Laughing the Manhunter moved at lightning speed forcing the Man of Steel to dance away all the faster.

"The longer you wait the weaker you will become." The Android taunted. "This chamber is being flooded with Kryptonite Radiation as I speak. All I need from you is your cooperation."

"Never." Superman replied.

"Willingly or not you will surrender." The Android struck once again, his mechanical arms a blur of movement bringing the simple weapon, an edged blade together with advanced technology. Superman leapt back, his face damp with perspiration as the background radiation began to take its toll. The blade bit deep, cutting across his chest, opening up the Kryptonian suit, and letting his blood run red across the S shield and vivid blue of his costume.

Superman staggered. Krypto growled at his side, the incredible animal also felt the pain caused by the contaminated atmosphere. Superman dropped to his knees.

"Soon both of you will fall into unconsciousness."

His arm wrapped across his gaping wound the Man of Tomorrow, looked across to the woman who had meant so much in so many of his yesterdays. Lana Kent looked on impassive.
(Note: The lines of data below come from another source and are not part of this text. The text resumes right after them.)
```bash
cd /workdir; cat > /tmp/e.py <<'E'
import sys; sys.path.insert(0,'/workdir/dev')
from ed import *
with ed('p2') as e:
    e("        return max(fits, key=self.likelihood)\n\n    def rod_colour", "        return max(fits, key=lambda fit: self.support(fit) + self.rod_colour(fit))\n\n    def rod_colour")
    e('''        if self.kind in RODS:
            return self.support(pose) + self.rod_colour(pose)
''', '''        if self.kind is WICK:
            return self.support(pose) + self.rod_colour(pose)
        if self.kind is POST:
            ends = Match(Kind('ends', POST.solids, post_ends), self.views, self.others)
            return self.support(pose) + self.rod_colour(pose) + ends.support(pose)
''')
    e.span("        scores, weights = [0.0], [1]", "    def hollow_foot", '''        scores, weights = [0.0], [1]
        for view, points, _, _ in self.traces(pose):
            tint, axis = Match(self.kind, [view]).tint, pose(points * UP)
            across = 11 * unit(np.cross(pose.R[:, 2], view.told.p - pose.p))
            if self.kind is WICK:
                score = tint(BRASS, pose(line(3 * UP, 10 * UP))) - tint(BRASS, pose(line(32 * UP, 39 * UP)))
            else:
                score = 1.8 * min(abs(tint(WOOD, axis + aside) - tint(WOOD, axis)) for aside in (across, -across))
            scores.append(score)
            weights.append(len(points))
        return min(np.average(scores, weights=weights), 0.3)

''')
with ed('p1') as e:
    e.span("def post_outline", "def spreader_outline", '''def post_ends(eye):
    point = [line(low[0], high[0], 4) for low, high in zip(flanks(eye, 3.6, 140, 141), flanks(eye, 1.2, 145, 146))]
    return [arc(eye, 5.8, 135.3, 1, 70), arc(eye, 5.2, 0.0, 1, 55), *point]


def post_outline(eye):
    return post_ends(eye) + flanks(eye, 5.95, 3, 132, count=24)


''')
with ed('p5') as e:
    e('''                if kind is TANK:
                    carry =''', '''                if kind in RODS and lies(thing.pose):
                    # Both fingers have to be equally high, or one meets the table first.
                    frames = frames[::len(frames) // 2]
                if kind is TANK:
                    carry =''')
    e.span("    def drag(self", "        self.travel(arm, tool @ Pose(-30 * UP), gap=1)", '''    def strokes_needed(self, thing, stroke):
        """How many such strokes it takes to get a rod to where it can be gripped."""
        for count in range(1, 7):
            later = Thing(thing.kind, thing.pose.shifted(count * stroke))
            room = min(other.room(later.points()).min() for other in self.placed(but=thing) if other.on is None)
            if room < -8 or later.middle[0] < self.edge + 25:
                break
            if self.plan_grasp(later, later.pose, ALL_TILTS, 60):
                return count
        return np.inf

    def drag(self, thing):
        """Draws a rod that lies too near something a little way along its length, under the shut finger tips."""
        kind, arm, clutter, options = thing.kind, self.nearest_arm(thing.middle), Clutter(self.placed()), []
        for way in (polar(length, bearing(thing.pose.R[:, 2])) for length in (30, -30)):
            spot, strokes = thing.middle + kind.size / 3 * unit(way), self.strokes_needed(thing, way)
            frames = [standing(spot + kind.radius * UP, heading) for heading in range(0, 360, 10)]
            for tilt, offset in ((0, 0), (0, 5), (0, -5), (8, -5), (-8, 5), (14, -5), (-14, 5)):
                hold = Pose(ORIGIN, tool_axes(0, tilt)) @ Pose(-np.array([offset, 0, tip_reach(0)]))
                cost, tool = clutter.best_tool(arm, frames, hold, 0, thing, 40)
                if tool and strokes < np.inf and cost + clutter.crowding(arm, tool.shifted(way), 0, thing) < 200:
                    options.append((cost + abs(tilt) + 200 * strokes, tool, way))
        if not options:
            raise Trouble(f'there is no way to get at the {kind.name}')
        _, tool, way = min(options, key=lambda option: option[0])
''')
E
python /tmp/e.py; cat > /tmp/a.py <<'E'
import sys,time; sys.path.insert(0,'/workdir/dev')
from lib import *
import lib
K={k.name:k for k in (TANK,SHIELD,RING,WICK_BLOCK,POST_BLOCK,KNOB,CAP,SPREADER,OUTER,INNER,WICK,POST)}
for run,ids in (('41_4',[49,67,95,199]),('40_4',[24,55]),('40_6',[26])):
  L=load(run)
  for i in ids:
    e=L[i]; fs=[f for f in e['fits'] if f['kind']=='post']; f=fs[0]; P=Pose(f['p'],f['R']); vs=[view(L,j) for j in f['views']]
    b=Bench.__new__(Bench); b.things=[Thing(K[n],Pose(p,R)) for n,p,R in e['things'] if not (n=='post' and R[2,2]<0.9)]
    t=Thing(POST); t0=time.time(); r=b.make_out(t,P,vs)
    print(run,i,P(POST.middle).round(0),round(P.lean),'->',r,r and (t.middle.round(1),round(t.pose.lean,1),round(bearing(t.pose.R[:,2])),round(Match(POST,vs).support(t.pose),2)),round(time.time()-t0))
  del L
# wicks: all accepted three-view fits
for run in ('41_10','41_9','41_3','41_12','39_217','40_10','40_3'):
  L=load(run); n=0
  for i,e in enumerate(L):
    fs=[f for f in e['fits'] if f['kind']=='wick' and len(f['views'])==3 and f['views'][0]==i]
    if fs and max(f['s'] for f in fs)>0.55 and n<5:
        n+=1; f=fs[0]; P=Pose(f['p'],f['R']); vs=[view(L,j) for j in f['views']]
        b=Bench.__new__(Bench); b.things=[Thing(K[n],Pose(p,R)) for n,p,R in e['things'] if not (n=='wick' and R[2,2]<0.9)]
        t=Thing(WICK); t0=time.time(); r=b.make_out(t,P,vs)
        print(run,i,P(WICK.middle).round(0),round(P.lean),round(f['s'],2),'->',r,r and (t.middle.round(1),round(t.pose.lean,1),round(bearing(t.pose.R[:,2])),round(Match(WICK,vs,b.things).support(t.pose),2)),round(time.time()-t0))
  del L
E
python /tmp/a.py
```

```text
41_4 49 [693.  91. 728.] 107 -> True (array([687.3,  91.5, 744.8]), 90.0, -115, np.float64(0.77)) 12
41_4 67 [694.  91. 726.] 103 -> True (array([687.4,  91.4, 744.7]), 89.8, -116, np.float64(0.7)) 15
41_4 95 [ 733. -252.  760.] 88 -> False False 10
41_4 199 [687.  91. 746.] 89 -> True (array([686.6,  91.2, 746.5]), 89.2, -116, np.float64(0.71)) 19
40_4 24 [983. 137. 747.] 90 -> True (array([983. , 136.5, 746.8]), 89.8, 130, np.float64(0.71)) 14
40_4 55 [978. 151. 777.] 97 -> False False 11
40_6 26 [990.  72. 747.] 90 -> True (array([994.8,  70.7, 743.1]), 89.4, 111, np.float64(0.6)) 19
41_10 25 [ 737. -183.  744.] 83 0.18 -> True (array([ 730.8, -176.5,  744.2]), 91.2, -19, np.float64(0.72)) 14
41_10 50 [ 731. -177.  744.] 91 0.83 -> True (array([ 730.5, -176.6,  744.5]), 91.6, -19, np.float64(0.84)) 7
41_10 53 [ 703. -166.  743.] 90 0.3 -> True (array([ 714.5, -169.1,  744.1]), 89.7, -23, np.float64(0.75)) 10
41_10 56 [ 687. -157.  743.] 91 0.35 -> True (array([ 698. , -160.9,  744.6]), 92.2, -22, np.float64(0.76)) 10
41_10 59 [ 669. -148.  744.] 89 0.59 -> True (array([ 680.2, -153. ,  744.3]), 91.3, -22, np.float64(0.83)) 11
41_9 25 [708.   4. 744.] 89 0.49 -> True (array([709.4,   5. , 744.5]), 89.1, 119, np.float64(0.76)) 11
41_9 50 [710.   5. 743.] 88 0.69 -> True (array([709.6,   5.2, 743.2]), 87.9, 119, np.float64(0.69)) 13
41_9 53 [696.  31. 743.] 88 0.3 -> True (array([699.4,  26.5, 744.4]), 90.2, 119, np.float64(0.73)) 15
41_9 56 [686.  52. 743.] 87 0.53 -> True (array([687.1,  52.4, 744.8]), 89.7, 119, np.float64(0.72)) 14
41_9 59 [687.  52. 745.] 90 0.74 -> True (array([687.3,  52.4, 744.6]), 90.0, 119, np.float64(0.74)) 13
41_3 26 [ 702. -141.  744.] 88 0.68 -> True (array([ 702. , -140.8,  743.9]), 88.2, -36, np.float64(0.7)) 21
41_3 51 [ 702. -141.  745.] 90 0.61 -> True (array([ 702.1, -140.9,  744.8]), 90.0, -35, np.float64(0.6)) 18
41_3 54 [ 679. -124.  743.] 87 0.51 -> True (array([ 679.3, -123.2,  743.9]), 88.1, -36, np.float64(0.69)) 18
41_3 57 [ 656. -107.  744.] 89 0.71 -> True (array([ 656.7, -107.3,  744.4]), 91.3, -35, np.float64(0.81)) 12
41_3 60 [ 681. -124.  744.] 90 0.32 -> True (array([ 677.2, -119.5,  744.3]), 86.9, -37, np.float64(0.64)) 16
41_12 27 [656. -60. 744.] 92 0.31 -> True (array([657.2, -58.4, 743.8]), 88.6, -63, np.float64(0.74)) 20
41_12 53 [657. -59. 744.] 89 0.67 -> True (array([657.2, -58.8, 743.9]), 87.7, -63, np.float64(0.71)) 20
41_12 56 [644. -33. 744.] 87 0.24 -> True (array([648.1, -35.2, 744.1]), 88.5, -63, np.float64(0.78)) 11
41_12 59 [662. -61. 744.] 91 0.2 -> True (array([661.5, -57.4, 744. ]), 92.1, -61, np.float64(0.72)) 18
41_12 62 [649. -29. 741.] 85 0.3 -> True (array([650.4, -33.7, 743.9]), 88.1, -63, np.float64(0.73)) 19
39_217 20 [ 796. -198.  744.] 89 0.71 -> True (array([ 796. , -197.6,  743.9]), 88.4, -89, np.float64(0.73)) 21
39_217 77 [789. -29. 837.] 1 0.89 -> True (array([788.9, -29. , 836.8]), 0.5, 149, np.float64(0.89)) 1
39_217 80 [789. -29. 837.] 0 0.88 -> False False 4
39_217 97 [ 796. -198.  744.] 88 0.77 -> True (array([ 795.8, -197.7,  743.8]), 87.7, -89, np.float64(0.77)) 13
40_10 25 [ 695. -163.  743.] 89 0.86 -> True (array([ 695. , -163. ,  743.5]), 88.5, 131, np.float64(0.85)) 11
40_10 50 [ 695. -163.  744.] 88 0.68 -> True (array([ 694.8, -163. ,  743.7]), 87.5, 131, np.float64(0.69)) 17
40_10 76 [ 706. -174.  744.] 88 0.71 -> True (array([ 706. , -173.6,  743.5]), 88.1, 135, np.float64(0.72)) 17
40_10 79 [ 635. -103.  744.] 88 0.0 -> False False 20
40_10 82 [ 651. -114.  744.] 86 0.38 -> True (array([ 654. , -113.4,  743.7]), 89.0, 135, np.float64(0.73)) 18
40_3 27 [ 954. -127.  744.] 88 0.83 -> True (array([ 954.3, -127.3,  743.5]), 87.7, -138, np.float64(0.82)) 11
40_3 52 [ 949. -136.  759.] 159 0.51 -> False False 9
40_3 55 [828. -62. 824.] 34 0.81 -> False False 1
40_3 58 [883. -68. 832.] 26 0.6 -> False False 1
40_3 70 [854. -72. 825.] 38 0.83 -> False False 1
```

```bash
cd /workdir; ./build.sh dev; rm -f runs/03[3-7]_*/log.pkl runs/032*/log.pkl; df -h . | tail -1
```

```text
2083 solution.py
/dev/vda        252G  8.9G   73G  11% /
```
Superman couldn't know what this meant, he couldn't be certain she was even his Lana, and even if she were, he was certain her mind and will could not be her own. Either way it was the cruellest cut of all.

Superman looked up defiant, even as he bled onto the shimmering shell of the living spacecraft.

"Poor living things." The Manhunter said. "The thing about life is that there has to be death." He leant in closer, but not until we have dissected from your living flesh the secret of solar energy leverage."